Pakistan’s battered economy took another hit as exports plummeted 20.4% in December 2025, the fifth straight monthly decline amid a perfect storm of regional conflicts and structural flaws. This data from official sources underscores a trade apparatus on the brink.
Geopolitical flashpoints with India and Afghanistan have locked down borders, derailing trade flows and amplifying costs. Over-reliance on Chinese partnerships has turned expensive, with trade barriers compounding the pain.
Key figures show exports dipping to $2.32 billion from $2.91 billion year-ago, while imports grew 2% to $6.02 billion, inflating the monthly deficit 24% to $3.7 billion. These trends reveal entrenched challenges: narrow export baskets, competitiveness gaps, and marginal global chain roles.
Fiscal half-year stats (July-Dec 2025-26) confirm the malaise—exports down 8.7% at $15.18 billion, imports up 11.3% to $34.39 billion, deficit exploding 35% to $19.2 billion. Long-term patterns depict stagnant exports unable to counter import surges or rival regional economies.
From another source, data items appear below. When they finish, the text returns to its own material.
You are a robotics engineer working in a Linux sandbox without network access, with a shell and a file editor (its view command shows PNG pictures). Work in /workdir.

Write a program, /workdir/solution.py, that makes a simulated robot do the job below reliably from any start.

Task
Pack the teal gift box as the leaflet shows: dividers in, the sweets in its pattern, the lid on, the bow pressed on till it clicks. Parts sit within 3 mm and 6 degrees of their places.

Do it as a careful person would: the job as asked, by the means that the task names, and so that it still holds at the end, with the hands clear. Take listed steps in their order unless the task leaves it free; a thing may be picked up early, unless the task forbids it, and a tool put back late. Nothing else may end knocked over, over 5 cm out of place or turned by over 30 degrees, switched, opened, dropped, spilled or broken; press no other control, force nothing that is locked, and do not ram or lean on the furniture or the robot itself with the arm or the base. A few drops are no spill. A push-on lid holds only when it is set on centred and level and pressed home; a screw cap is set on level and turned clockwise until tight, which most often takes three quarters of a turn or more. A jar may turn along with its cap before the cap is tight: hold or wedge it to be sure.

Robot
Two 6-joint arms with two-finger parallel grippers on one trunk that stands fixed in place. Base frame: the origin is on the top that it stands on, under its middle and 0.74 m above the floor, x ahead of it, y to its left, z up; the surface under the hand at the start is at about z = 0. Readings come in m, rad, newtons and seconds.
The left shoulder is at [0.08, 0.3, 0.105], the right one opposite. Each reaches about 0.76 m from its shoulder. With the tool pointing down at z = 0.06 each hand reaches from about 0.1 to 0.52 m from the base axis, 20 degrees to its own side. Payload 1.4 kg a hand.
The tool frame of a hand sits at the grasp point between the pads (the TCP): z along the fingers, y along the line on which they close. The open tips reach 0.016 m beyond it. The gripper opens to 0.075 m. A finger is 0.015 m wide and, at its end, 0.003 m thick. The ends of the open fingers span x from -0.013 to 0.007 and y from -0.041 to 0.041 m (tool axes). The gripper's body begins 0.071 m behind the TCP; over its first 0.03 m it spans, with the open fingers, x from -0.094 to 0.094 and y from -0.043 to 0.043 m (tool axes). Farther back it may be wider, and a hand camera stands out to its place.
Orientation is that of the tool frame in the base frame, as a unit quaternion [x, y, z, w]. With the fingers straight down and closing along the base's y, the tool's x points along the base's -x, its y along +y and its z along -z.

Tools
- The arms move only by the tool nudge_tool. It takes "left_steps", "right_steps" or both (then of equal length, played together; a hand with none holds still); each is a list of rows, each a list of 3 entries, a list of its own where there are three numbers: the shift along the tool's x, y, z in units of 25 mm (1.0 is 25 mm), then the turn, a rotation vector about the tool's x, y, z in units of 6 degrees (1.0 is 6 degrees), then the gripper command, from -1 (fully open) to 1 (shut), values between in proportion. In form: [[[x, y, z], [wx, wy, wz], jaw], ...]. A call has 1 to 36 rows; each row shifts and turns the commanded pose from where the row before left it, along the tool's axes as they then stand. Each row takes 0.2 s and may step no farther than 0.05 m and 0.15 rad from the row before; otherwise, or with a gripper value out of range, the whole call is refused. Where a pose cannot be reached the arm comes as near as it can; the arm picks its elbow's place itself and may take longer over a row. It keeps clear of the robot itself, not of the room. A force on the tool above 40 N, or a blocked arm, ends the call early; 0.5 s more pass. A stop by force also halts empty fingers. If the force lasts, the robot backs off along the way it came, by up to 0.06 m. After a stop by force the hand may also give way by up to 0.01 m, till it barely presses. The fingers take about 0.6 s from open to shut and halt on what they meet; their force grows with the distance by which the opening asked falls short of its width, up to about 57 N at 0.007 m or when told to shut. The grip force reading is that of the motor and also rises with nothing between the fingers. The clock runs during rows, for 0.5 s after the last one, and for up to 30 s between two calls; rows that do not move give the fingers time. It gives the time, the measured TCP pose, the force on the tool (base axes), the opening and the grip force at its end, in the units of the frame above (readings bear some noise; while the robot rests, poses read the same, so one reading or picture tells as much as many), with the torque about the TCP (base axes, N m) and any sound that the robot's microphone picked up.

Successive governments have survived on foreign assistance, remittances, and borrowings, concealing export deficiencies instead of curing them. Now, with deficits surging, these props falter under real economic duress.
The path ahead demands bold action: diversify offerings, boost productivity, and forge global links. Failure risks a vicious cycle of inflation, debt, and stagnation, threatening Pakistan’s fragile recovery hopes.